Дело было в пятницу вечером в конце ноября, и после занятий я планировала ехать к сестре в Линкольншир вместе с Сэмом. Мэдди переехала и завела щенка по имени Фрейя; мы собирались гулять с собакой по пляжу, вставать, когда хочется, дремать на диване посреди дня и ужинать в ресторанах. Я проучилась в Le Cordon Bleu семь недель и очень ждала возможности уехать на выходные, а еще радовалась, что именно Мэдди первой после Сэма сможет оценить мои кулинарные прорывы. Я представила, как появлюсь на пороге ее дома с роскошным бисквитом, украшенным изящными кремовыми розочками, и сделаю вид, что это ерунда. Да, думала я, это будет мило.
Женуаз а-ля конфитюр де фрамбуаз готовится относительно просто. Ванильные бисквитные коржи, пропитанные фруктовым бренди, прослаиваются малиновым джемом. Затем торт обмазывается гладким сливочным кремом цвета льна. Поверх крема наносится шоколадная глазурь. Да, это просто торт с малиновым вареньем, но какой!
Демонстрацию вел шеф Ник — Ник-англичанин, и я внимательно следила за каждым его шагом, решив, что на этот раз не наделаю ошибок. Мы начали с малинового варенья. Сварить его оказалось довольно просто. Нам даже разрешили обойтись без садизма: пользоваться термометрами, а не окунать пальцы в кипящее варенье и по степени ожогов определять его готовность. Признаться, я немного нервничала по поводу бисквита. В отличие от лимонного торта, в этом использовался бисквит женуаз, или генуэзский. Тесто для него взбивается венчиком, то есть бисквит поднимается за счет механической аэрации — говоря простым языком, вместо пекарского порошка и прочих разрыхлителей придется поработать рукой. Чтобы бисквит хорошо поднялся, яйца с сахаром перед взбиванием необходимо подогреть на водяной бане, но не слишком сильно, иначе ничего не выйдет. А взбивать яйца громадным венчиком просто убийственно тяжело. Я вдруг поняла, что у меня очень слабые руки. «Разумеется, — добавил шеф Ник, после того как двадцать минут показывал, как правильно взбивать яйца, — обычно не надо прогревать яичную смесь, поскольку всю работу сделает за вас мощный механический миксер». Я закатила глаза, и, кажется, шеф Ник это заметил.
Бисквиты затем покрывают французским сливочным кремом, который готовится на основе патабомб (смеси сахарного сиропа и яиц). Чтобы сделать патабомб, нам все-таки разрешили использовать кухонный комбайн. К яичным желткам добавляют кипящий сироп, после чего смесь взбивают на высокой мощности, а затем добавляют еще и сливочного масла и продолжают взбивать крем в легкую, пышную пену. Крем получается жирным, почти как масло, и, на мой вкус, сладковатым, но таков классический рецепт. Шеф Ник показал несколько вариантов украшений торта, непринужденно выдувая из кондитерского мешка изящные завитки. Традиционный рисунок, которому учат в Le Cordon Bleu, — два лебедя, развернутых друг к другу спинами. Я решила украсить торт простым рисунком из лилий, потому что в Le Cordon Bleu твердо усвоила урок: классика всегда актуальна. Перерыв между демонстрацией и практикой длился полчаса, и все это время я сидела с чашкой кофе в студенческом кафе и рисовала лилии на полях тетрадки с рецептами.

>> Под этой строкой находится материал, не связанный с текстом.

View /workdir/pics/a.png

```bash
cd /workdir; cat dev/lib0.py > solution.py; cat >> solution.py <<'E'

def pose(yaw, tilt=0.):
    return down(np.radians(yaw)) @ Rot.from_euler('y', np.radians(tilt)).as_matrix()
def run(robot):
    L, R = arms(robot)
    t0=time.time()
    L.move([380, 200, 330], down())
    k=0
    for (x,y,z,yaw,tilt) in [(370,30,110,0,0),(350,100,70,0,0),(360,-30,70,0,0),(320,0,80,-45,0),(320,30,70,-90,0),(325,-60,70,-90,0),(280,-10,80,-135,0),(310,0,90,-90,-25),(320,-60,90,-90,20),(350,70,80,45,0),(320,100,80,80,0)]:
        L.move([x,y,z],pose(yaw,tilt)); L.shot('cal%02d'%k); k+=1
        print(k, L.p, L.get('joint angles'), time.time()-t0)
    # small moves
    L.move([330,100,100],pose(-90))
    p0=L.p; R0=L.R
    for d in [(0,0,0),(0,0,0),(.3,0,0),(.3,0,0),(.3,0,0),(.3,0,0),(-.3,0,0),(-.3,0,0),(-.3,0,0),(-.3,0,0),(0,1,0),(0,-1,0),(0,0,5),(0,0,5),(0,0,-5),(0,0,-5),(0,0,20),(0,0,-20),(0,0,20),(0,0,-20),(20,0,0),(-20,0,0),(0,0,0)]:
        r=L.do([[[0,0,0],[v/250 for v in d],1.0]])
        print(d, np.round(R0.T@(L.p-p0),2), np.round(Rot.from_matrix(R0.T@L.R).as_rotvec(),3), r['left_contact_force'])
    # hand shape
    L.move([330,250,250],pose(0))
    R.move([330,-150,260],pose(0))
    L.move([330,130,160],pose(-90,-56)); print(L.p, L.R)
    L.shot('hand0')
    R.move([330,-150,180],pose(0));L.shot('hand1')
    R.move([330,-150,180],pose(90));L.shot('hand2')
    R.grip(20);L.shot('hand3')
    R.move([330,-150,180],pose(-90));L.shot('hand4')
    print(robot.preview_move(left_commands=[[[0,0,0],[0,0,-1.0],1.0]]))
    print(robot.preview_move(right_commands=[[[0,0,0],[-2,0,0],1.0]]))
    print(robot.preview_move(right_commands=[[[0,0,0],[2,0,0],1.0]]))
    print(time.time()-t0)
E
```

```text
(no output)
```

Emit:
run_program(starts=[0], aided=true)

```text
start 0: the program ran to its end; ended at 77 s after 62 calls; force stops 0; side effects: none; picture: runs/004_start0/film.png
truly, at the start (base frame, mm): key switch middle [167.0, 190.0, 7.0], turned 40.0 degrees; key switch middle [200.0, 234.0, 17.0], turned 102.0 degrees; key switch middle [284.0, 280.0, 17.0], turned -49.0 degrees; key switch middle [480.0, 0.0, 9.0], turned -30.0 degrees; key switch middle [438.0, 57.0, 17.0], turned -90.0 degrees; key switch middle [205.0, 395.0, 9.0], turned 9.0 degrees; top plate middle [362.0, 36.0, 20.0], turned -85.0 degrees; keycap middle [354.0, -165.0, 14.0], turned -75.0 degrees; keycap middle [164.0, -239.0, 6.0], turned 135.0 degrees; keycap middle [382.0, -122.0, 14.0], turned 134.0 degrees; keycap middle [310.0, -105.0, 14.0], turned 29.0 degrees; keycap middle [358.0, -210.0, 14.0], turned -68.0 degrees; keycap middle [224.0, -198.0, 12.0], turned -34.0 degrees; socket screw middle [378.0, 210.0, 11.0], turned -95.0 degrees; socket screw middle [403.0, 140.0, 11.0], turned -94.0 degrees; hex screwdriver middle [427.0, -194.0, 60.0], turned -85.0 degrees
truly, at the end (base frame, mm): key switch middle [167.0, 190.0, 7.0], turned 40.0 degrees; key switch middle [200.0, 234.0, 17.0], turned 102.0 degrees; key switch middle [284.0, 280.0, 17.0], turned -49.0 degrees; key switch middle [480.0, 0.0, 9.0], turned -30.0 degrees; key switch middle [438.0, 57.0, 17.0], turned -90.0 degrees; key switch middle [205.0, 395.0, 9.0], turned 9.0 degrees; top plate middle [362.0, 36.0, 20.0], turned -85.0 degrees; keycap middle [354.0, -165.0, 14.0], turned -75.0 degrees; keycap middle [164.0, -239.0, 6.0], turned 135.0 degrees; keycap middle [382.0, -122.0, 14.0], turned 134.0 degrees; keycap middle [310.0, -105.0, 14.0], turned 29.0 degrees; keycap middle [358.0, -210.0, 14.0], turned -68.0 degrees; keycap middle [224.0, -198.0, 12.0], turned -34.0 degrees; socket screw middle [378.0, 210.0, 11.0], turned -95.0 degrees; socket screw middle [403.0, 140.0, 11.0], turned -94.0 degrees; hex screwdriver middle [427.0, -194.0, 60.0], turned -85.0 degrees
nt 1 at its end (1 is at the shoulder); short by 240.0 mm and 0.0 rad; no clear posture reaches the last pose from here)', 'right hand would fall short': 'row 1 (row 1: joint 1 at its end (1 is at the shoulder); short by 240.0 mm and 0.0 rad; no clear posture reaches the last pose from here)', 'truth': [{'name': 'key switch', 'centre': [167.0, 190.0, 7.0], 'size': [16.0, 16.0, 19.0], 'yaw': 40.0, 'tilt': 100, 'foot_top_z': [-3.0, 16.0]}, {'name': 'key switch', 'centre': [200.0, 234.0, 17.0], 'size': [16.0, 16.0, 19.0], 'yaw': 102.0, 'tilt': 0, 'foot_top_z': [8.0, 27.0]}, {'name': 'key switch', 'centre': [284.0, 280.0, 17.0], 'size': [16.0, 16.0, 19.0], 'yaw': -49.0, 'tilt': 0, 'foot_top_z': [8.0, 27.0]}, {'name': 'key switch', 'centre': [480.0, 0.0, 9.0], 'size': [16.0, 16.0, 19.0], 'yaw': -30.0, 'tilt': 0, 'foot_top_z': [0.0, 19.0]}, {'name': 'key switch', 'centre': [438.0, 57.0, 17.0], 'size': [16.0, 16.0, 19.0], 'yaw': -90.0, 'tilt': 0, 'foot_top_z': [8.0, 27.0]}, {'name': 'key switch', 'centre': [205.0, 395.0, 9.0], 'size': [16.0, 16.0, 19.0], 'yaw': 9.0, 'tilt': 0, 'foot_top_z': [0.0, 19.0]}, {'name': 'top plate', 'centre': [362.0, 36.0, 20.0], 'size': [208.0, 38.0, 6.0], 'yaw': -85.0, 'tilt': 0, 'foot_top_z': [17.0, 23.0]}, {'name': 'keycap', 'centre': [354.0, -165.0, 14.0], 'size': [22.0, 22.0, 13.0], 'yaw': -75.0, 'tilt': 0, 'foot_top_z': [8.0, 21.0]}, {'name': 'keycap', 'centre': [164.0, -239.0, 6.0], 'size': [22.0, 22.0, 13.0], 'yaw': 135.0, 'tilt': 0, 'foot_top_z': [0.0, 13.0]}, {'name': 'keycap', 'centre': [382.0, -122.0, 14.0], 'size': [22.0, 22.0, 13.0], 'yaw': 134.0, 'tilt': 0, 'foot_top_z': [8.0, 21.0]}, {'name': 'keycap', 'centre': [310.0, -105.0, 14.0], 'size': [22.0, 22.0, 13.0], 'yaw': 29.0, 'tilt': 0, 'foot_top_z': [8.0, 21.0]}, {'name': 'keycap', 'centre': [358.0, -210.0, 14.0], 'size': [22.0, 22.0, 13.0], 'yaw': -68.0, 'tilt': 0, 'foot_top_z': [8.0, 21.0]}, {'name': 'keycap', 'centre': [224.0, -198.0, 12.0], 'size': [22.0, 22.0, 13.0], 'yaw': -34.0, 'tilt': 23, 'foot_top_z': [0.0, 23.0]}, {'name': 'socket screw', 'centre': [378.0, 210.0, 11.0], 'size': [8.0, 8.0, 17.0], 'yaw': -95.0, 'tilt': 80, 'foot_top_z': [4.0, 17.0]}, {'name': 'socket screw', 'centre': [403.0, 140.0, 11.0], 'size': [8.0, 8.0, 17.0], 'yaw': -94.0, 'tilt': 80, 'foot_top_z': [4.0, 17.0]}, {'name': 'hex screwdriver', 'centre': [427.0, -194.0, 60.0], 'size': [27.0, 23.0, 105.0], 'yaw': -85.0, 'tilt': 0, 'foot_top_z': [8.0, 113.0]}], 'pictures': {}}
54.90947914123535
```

Покрывать торт кремом проще всего длинным скребком для теста с ровным краем (кусок пластика D-образной формы). Вы держите его за закругленный край под острым углом к бисквиту и довольно быстро вращаете торт на карусельке. Крем ложится ровно, и торт получается очень красивым, мраморно-гладким. Разумеется, в Le Cordon Bleu считали, что упрощать жизнь ученикам не стоит. Нам строго запретили пользоваться скребком, хотя тот имелся в нашем наборе, и велели накладывать крем тонким кондитерским шпателем. Стоило провести шпателем по поверхности торта, как на ней образовывалась волна, которую приходилось разглаживать, при этом рядом тут же появлялась другая. Это напоминало аттракцион «прибей крота», где стоит ударить молоточком по макушке одного крота — и из соседней норы выглядывает другой. Только вместо кротов был жирный крем. Карусельки в Le Cordon Bleu тоже запрещались. Вообще по степени неприятия технологий наши преподаватели могли сравниться с амишами.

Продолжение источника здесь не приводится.